Ces externalités, c’est ce qu’on appelle les coûts cachés : il peut par exemple s’agir de l’exploitation des ressources naturelles (diminution des ressources en eaux, appauvrissement des terres), d’impacts environnementaux (émissions d’azote et de gaz à effet de serre, perte de biodiversité, pollution des eaux et des sols…), d’impacts sur la santé (maladies non-transmissibles liées aux comportements alimentaires) ou encore d’impacts sociaux (pauvreté, sous-alimentation, malnutrition et, comme mentionné ci-dessus, la fragilisation économique du monde agricole). Selon la FAO, ces coûts se chiffreraient à plus de 12.000 milliards de dollars par an soit plus de 10% du PIB mondial.

Si le consommateur devait payer le coût de ces externalités négatives, il faudrait en moyenne doubler voire tripler l’addition !

Damien Conaré, de l’Institut Agro-Montpellier (Chaire UNESCO Alimentations du monde) a débuté la 2e partie de l’événement en présentant les coûts cachés : de quoi s’agit-il ? En quoi concernent-ils la restauration collective et quelles solutions peuvent émerger ?

Comme vous pourrez le découvrir en vidéo, selon lui, le rapport de la FAO est le reflet du caractère crucial de ce sujet : il souligne la « non durabilité » de nos systèmes alimentaires. Ces conclusions sont édifiantes : 12 700 Milliards de dollars de coûts cachés. Ce rapport s’intéresse au coût véritable de notre alimentation, non seulement au niveau économique, mais également au niveau de la santé et de l’environnement. Les rapports parus dernièrement sont unanimes : la transition écologique est une question centrale pour éviter ces coûts cachés. Les cantines ont un rôle important à jouer. D’ailleurs, en France, la loi EGAlim a été mise en œuvre pour inciter les collectivités à ce que 50% de leurs produits soient durables d’ici 2022. Une étude a démontré que cette mise en œuvre se traduisait par une augmentation de 4% des coûts comptables. Néanmoins, des leviers comme l’instauration d’un repas végétarien par semaine ou la lutte contre le gaspillage alimentaire aident à compenser ce coût et donc, à faire des économies. Damien Conaré donne un exemple assez parlant à ce sujet : une cantine à Montpellier a commencé à servir du pain bio. Il était plus coûteux sur le papier, mais cela avait été doublement compensé par la lutte contre le gaspillage. L’enjeu est donc de trouver un juste prix qui soit rémunérateur pour les producteurs, tout en restant accessibles. Cela suppose des choix politiques forts.

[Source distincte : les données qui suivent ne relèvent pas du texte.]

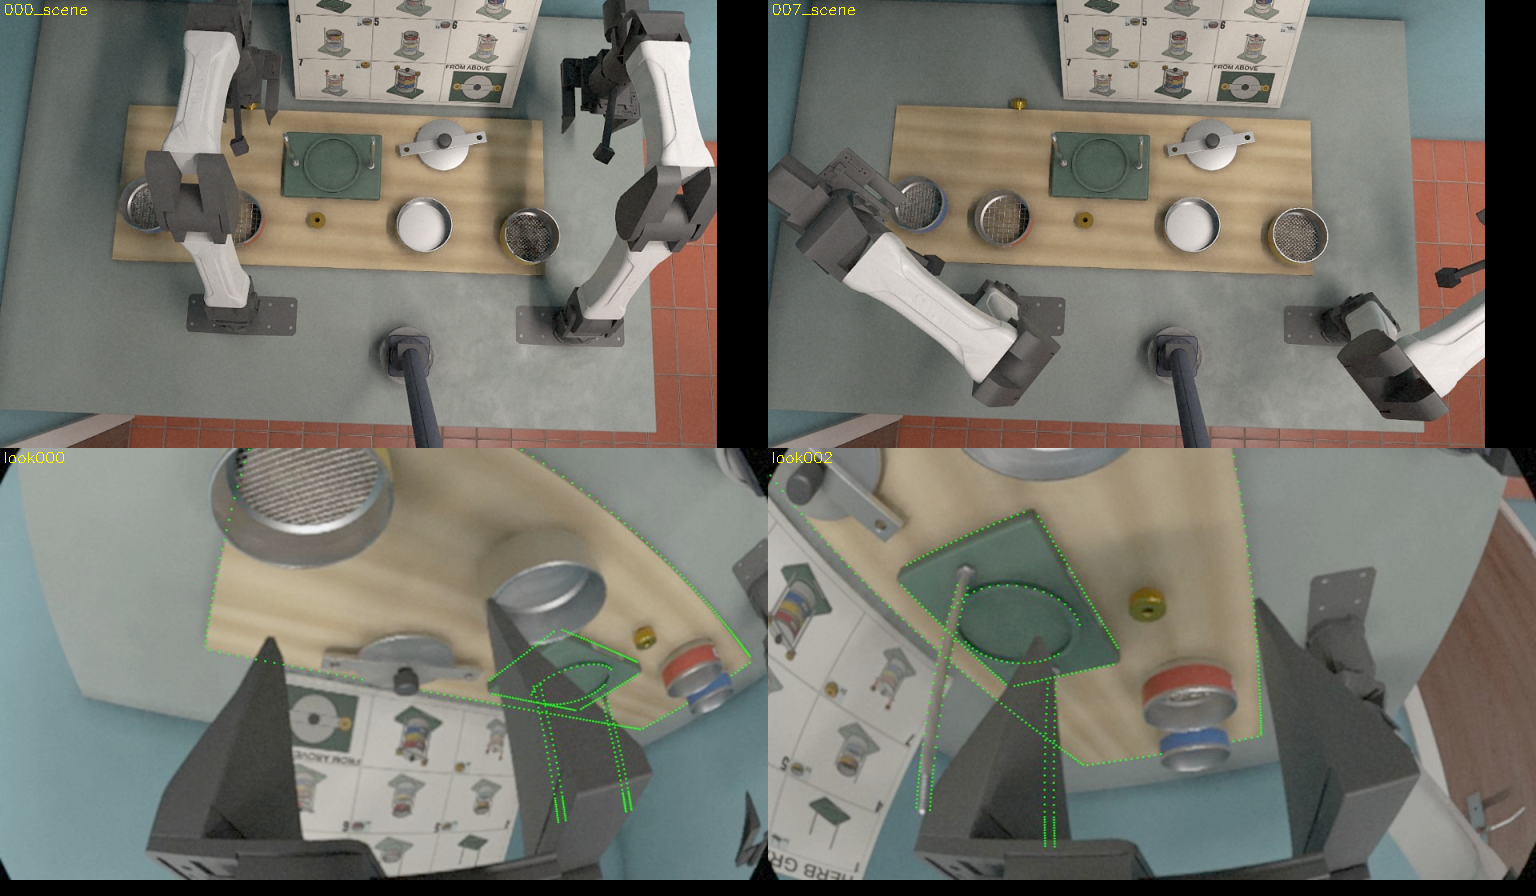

Laurence Doughan, représentante du SPF Santé Publique, nous explique que les coûts cachés liés à la santé se repèrent au niveau fédéral par les dépenses publiques liées à une mauvaise alimentation. Elle met l’accent sur le fait qu’il s’agit là d’une attitude curative, alors qu’il faudrait privilégier, à la place, une attitude préventive. Pour cela, il est essentiel que les autorités politiques mettent en place un cadre adéquat pour lutter contre les coûts cachés de l’alimentation. Ce cadre doit s’appliquer notamment au niveau des écoles. A cette fin, la Fédération Wallonie Bruxelles a proposé un modèle de Cahier de Charges à utiliser pour les marchés publics de l’alimentation scolaire. Le plan gratuité de l’alimentation scolaire est un engagement politique fort afin de soutenir les cantines durables. Le SPF travaille également sur le Nutri-score au niveau fédéral et européen. Le but du Nutri-score est de donner une indication sur la qualité nutritionnelle d’un produit au/à la consommateur.rice. Enfin, Laurence Doughan a également abordé la question de la lutte contre la publicité pour la junkfood, bien que cela peut être plus complexe à mettre en place.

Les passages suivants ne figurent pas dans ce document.